You may have heard about the pending lawsuits between online travel sites such as Expedia and Hotwire, and various cities who feel they are evading taxes. Which sounds like — and is — a complicated and perhaps arcane issue.
But the end result may affect millions of travelers.
As the San Francisco Chronicle explains it, the basic issue is what rate should these companies use as their taxable base. Here’s an example from the Chronicle.
The Hilton San Francisco, say, offers a block of rooms to Expedia at $150 each. Expedia sells them to its customers for $200 each, remitting to the Hilton the $150, plus San Francisco’s 14 percent hotel tax on $150, which it adds to the customer’s bill. But, according to the tax collector, Expedia also owes, and has refused to pay for the past several years, the 14 percent tax on the $50 it has netted free and clear. Which currently amounts to $32 million.

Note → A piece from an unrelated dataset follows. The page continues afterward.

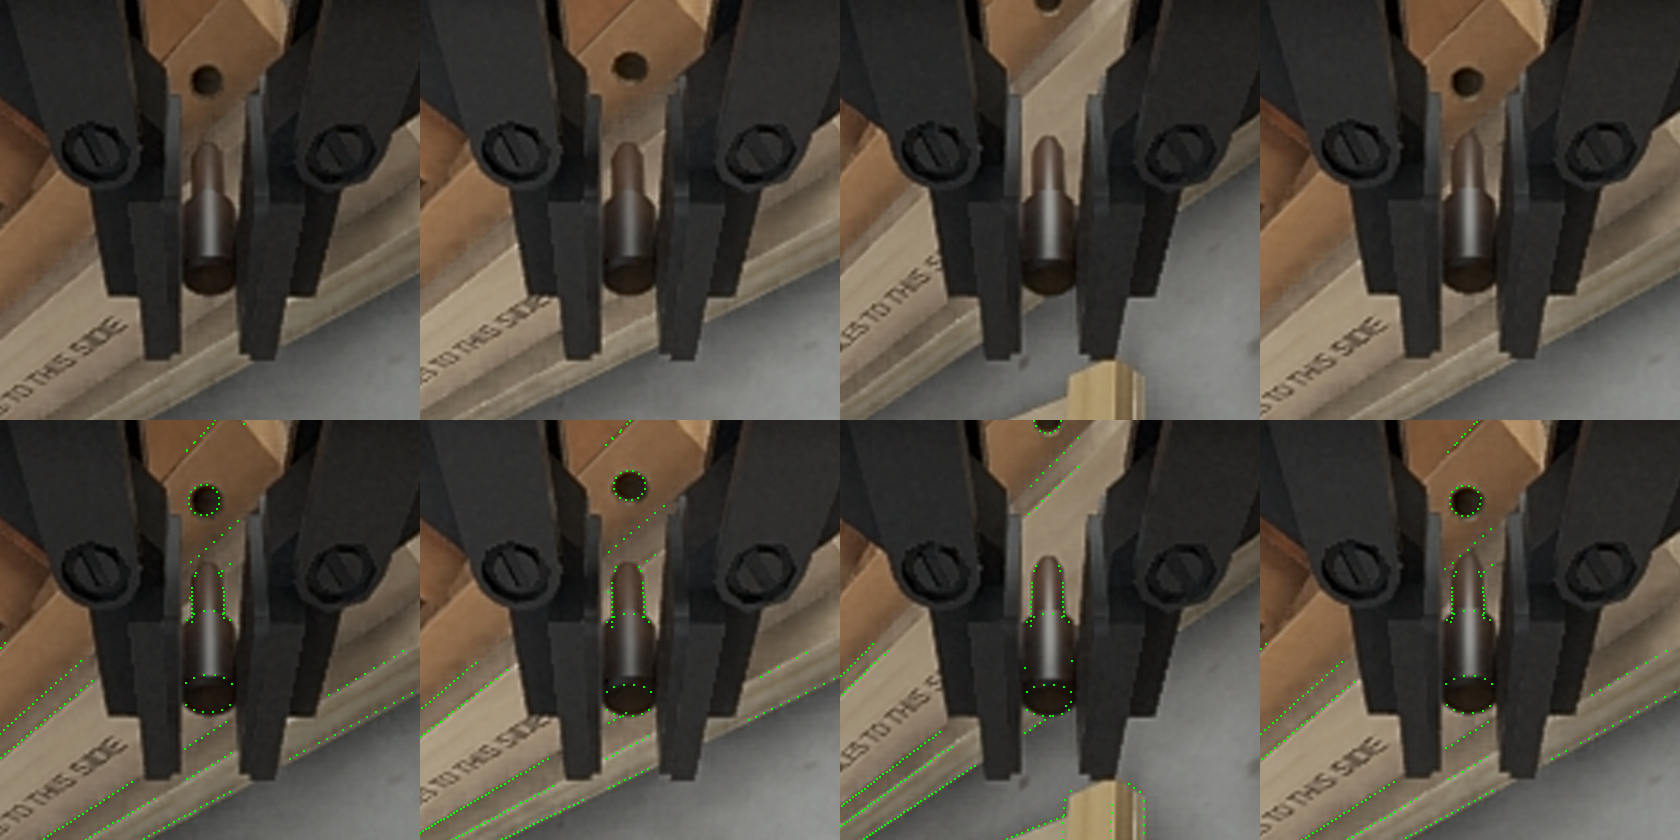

Since many online sites work the same way, they buy some rooms in bulk and add their own markup, this could end up affecting a whole lot of consumers. And since hotel tax is non-trivial — usually over ten percent and in many cases close to fifteen percent — if the dispute is settled in favor of the cities, this will almost certainly mean an accompanying increase in consumer costs.
On the other hand, those who live in a tourist market, may find their city finances improved which just might mean the city doesn’t hike other taxes.
One way or another, there are too many millions of dollars involved for the argument to just disappear. Whichever way the decision goes, it’s hard to imagine car rental rates won’t be next. And perhaps airline and tour packages. Stay tuned.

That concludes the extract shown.